Tomorrow, the horrible, awful, disgusting kitchen floor has to be washed. I know this because the cat, who is usually right on top of this computer whenever I type, is howling her head off from the kitchen. She's stuck to the floor. Can't move. Paws immobilized. This might be OK if she was near her food dish, but she isn't. She is in the middle of no man's land, that area of the kitchen, under the kitchen table, where a certain person 'accidentally' knocks the crumbs to, or kicks the bits under. Don't look. Well, the cat looked and serves her right, bloody animal. I've been meaning to do this job since May, but every time I look down the basement stairs in the direction of the mop, something happens and by day's end I think, "Good thing I didn't waste time washing that thing, look at how messy it is now." But alas, when mothers set foot in one's home, either the floor is washed or the oven is cleaned. I believe in moving house every time the oven needs cleaning. Or buying a new one. I'll think about that later, said an exhausted Scarlet O'Hara (who can't even quote herself she is so tired.)
Well what about Turkey you ask? I do not disappoint. Here goes.
Changing direction but staying in the themes for the fall, I spent a large part of my time at the camp working on water colours, pastels and ink drawings. I tried to do two or three little drawings every day.
|I dropped the blue ink bottle. I was going to try for something serene. Ended up with quite a storm. This is Steve's favorite.|
I'll keep teasing you with a few of these for the next few weeks. The studio work is still happening but I've slowed down a bit. I have signed up for a water colour course at Carla Sonheim's Silly University, along with a 'wood burning' course. I am going to learn how to burn paper artistically. Why? Because some one around here needs to know how to do it, just in case. The year of the Fairy Tale continues. Here's something to snort about. You know how as a kid and when you had to supply art supplies to your own kids the magic markers would run all over the place if you even sneezed in the same room. Every time you had to do a project on bristol board paper it would rain the day it was due. Mothers the suburb over would drive frantic kids to school to avoid the bleeding (literally) markers. Well, Carla's recent lesson involves drawing with markers and then smoodging them with water. We've done this before in other classes, but this one is a bit more ambitious. Do my magic markers bleed? No. They are ram rod dry. How is this possible? I bought the cheapest things to be found, dry as a bone. I already had expensive ones on hand for drawing Hot Flash Woman with. Also dry. I went to the art store, drew a bunch of lines with different brands of markers and (when no one was looking) spit on my finger and tried to smudge them. All dry. I think Mothers of the World have united and fixed the bleeding markers on projects problem.

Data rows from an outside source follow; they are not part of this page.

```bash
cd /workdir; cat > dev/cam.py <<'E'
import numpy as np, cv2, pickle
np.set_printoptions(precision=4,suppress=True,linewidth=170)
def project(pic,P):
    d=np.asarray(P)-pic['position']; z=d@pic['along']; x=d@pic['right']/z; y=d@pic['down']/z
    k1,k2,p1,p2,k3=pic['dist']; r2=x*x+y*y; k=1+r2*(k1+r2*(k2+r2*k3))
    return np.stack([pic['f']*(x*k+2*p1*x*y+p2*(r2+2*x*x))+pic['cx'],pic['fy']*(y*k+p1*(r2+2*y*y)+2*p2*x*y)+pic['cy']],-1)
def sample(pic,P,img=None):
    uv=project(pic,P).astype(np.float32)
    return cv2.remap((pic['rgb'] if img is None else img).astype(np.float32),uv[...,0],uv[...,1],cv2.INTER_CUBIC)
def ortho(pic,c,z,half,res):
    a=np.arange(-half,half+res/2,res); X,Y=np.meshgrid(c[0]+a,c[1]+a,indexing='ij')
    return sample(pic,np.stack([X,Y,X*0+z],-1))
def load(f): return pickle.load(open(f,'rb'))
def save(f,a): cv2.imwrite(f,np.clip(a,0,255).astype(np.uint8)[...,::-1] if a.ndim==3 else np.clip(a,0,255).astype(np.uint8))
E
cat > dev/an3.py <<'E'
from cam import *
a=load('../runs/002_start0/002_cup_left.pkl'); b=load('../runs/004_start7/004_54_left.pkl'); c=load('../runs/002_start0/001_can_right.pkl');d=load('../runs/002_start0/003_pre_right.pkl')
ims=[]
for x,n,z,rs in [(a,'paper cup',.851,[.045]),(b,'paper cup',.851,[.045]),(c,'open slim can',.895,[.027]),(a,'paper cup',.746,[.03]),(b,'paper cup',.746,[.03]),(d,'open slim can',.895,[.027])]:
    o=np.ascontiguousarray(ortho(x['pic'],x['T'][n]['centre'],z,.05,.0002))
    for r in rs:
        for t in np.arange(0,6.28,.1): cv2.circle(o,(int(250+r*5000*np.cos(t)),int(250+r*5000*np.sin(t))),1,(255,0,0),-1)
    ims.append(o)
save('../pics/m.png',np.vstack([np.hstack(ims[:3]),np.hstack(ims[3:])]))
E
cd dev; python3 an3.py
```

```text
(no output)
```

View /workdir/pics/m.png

Too bad it happened now.
Six days ago (my husband is counting) I promised a curry dinner. Since then, I have found numerous and devious ways to avoid this. I paid over one hundred students to roam the streets, to scream and shove each other outside the house two nights running so I didn't sleep a wink. I twisted my knee on my morning walk so it hurt too bad to stand. One night I cooked up the chicken only to remember there was a lovely salmon filet for that night (Steve cooked it) and one night a pizza showed up. In the meantime all the veggies have been used up, the chicken has been eaten for lunches and I am out of tricks. I will not offer to make a curry again. I will get takeout.
In fact, I think I need to make it clear that in future, any time I offer to do the cooking, it will automatically be known that it will be take out. Or from the freezer of a caterer. I adore caterers.